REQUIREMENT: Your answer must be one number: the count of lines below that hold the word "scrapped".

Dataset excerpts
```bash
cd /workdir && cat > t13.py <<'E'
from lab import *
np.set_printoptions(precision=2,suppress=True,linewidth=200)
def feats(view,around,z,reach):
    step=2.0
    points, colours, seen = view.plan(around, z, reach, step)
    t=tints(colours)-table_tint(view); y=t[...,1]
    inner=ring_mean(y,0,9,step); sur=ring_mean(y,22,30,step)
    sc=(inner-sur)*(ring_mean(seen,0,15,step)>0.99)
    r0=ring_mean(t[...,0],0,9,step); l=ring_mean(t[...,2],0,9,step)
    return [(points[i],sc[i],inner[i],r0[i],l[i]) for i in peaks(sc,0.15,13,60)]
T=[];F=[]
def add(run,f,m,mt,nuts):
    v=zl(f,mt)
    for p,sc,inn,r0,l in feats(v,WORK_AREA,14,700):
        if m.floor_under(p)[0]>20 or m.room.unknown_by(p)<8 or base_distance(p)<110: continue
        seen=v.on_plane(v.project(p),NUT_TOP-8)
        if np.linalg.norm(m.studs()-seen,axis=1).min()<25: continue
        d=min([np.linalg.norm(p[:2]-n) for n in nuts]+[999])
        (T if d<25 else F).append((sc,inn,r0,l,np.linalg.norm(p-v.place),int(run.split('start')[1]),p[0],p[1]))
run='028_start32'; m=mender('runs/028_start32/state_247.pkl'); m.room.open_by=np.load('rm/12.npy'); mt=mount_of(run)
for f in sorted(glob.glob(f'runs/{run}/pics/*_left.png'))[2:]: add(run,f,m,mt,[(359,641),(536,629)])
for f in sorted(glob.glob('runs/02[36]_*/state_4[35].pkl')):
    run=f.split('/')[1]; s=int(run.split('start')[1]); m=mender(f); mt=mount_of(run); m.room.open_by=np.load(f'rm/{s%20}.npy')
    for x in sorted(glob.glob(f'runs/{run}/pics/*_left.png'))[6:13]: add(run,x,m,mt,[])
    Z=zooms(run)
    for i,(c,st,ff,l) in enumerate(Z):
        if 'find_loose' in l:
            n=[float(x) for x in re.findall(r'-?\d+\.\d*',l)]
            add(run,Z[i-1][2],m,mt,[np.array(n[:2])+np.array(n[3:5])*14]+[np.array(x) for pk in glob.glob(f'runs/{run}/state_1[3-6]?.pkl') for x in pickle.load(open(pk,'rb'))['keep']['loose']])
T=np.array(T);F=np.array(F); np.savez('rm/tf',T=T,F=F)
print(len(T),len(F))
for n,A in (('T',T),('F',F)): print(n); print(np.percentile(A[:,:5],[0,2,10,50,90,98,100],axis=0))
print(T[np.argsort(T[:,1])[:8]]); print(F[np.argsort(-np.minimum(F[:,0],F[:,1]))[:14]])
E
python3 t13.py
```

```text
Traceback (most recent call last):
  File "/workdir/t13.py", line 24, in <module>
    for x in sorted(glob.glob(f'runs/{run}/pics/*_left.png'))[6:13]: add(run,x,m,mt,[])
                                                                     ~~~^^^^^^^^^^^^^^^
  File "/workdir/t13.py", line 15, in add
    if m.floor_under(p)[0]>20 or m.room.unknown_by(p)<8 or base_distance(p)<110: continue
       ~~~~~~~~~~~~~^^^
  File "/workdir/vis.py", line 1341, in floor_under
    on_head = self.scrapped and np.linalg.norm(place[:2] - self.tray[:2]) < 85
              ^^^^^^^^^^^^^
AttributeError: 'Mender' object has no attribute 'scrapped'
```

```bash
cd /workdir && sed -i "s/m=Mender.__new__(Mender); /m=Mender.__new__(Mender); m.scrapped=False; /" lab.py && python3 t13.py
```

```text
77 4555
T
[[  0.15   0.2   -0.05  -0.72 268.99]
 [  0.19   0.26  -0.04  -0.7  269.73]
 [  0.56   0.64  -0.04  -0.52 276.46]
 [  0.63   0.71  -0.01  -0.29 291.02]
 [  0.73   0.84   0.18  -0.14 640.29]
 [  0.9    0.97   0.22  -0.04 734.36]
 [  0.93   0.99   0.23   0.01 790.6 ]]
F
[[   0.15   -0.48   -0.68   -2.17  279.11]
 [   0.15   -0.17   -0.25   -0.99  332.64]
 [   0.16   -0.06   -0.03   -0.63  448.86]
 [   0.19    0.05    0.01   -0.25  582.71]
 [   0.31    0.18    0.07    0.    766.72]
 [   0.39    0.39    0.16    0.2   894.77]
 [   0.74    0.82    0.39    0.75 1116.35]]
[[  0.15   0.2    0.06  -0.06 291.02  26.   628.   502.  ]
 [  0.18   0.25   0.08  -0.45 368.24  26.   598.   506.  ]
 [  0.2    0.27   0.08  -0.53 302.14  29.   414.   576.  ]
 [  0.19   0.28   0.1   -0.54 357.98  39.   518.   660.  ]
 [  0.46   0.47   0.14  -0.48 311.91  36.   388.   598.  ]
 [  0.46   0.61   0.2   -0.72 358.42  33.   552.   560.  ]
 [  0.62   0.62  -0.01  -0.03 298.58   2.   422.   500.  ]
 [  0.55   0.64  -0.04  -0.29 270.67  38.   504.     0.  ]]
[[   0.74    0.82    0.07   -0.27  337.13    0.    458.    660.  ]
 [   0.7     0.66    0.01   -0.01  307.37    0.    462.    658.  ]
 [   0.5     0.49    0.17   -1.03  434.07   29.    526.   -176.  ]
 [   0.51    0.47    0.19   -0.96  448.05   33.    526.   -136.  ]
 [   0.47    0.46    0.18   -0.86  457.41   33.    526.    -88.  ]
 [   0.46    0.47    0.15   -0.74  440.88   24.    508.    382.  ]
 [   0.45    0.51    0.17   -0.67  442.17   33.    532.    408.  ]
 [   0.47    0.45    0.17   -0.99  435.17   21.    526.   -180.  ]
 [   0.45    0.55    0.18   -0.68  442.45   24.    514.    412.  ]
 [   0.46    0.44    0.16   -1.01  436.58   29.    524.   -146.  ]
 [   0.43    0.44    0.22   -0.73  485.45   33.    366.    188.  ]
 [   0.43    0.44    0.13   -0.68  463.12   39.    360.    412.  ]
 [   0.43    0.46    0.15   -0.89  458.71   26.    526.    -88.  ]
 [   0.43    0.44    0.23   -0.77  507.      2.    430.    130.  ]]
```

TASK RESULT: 3